Another thig that is critical with that change is that the metric that this will provide will be , well, an actual metric corresponding to an documented algorithm with a physical sense, not just a number that VTK provides.

I’m all for it and I think SSIM is the right choice.

What do/should tests of anti-aliasing itself do?

Please verify that matplotlib (and other math rendering) gets the rendered math embedded as metadata, not the source $\sum$ input.

I don’t want to derail this, but there is another MR around that ends up requesting a wide baseline update:


I fear that this needs to be an opt-in at some level. If it is done wholesale, we’ll need to also re-baseline ParaView when VTK bumps with this new feature. That said, the controls for opting in can be done:

  • in the source level when individual tests are adapted;
  • at the module level (via vtkModuleTesting APIs with a new argument choosing new or old image comparison that pass new flags); and
  • at the build level (via an ambient variable that controls the default for the new argument).

With this, we can leave existing modules as-is, migrate module-by-module without forcing ParaView, SMTK, VTK-Examples, and other VTK-test-suite-using projects to also jump a compatibility gap by either updating baselines or changing code to use the old behavior. Once a critical mass switches, we can move to opting in at higher levels and use explicit opt-out syntax instead and slowly remove them as tests are ported (ideally with tracking issues).


I am hesitant about a metadata approach for checking text rendering.

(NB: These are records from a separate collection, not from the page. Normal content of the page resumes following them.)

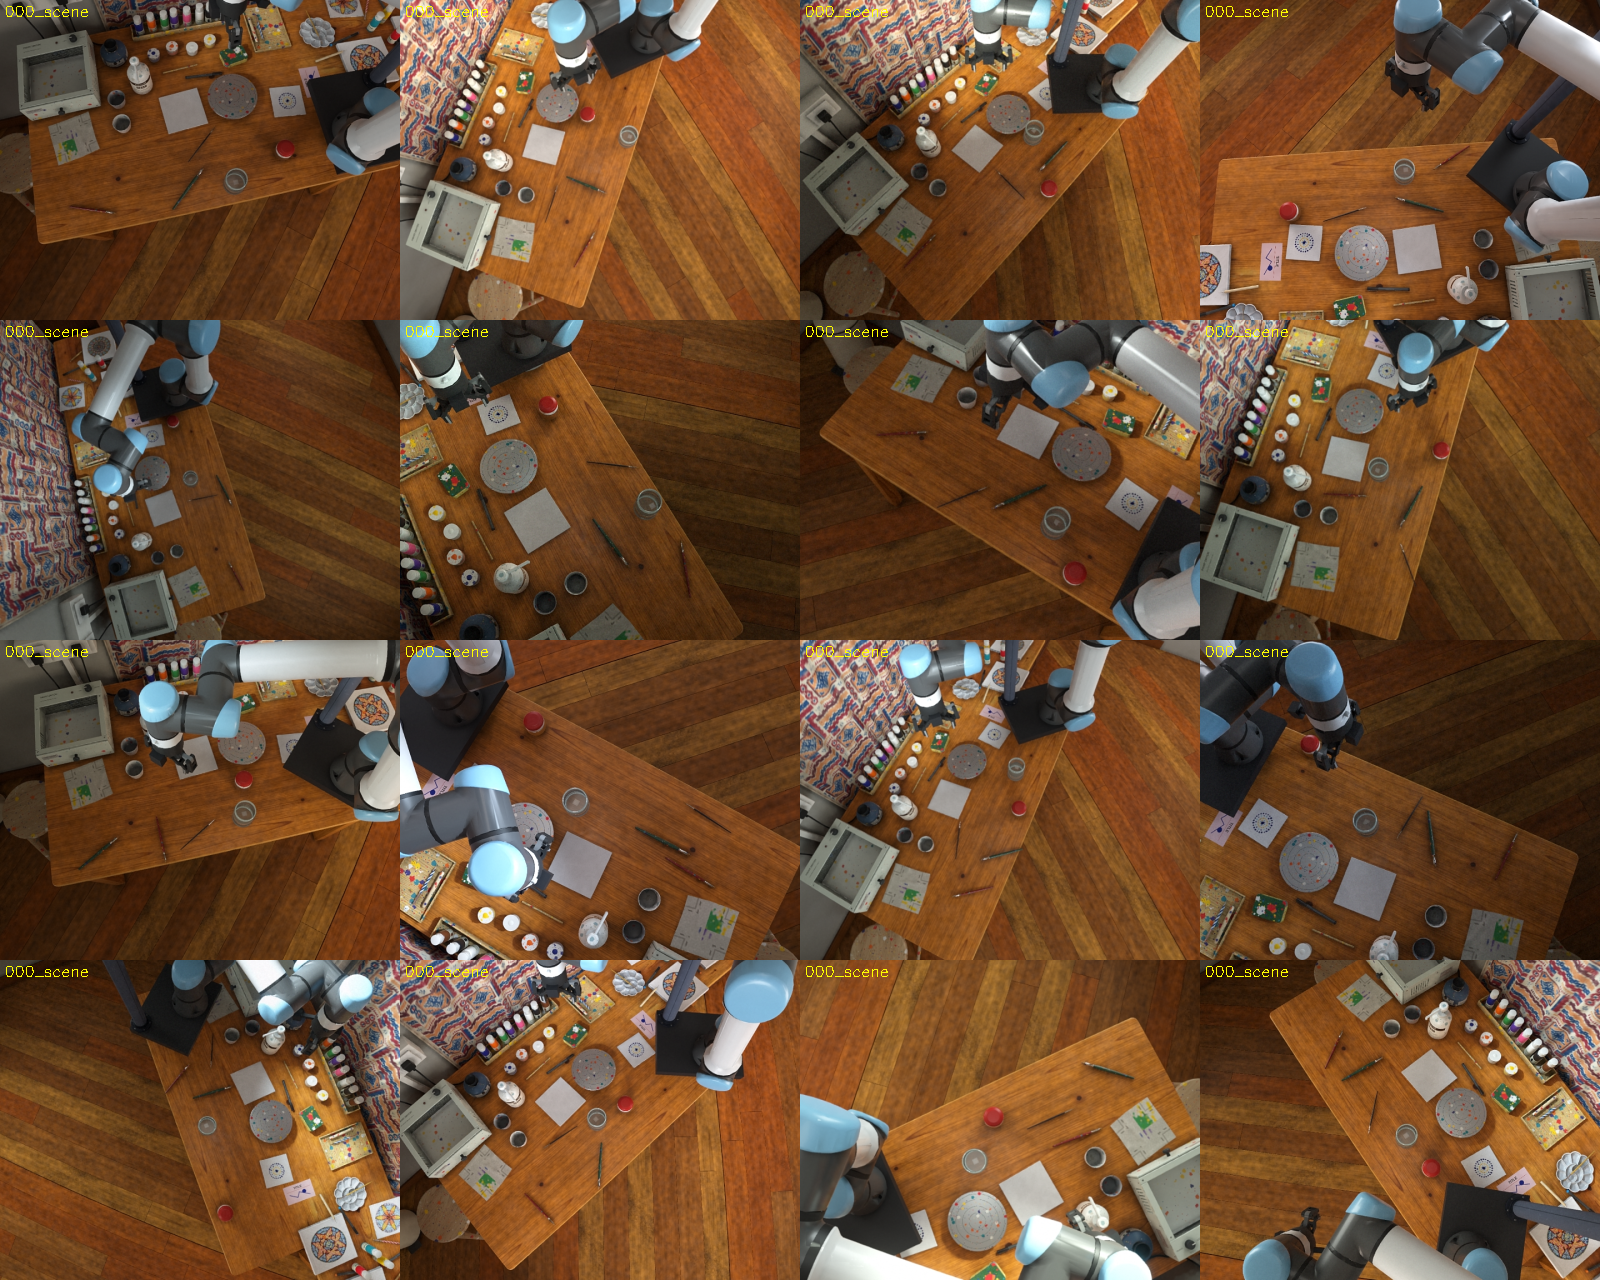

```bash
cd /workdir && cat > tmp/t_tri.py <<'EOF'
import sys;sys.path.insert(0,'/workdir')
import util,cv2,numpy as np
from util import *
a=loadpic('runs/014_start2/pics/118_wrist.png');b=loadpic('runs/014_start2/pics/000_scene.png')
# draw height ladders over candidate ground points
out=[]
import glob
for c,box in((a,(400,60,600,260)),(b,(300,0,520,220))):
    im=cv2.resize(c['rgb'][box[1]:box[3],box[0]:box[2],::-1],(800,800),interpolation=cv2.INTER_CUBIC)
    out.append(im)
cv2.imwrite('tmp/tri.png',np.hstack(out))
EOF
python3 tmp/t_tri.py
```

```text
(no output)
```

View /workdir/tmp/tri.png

We’ll need to engineer a “metadata renderer” that converts written text to metadata in some sensible way, define a metadata format that will probably need to be versioned because it’s hard to think of everything that might need to be saved initially, and we would need some way to make it easy for a person to compare metadata to see what has changed and if it is an expected result from a change in a test or an unexpected regression in the text renderering facilities of VTK. These tests would really be as much of a test of the “metadata renderer” as actual text rendering in VTK, hence I’m skeptical of its utility.

Instead, I propose to remove text from tests unless rendered text is absolutely necessary. I bet there aren’t that many tests in VTK where text is added just for fun, but there may be some. Then, instead of patch-shifting to accommodate pixel shift changes, I would just provide alternate baselines that accommodate these changes. That may result in, say, three baselines for each image with rendered text, but that’s fine to me since these baselines would capture actual variation in rendering systems rather than programmatically trying to accommodate it through some speculative pixel shifting, which has led to some of the problems with the current testing methodology.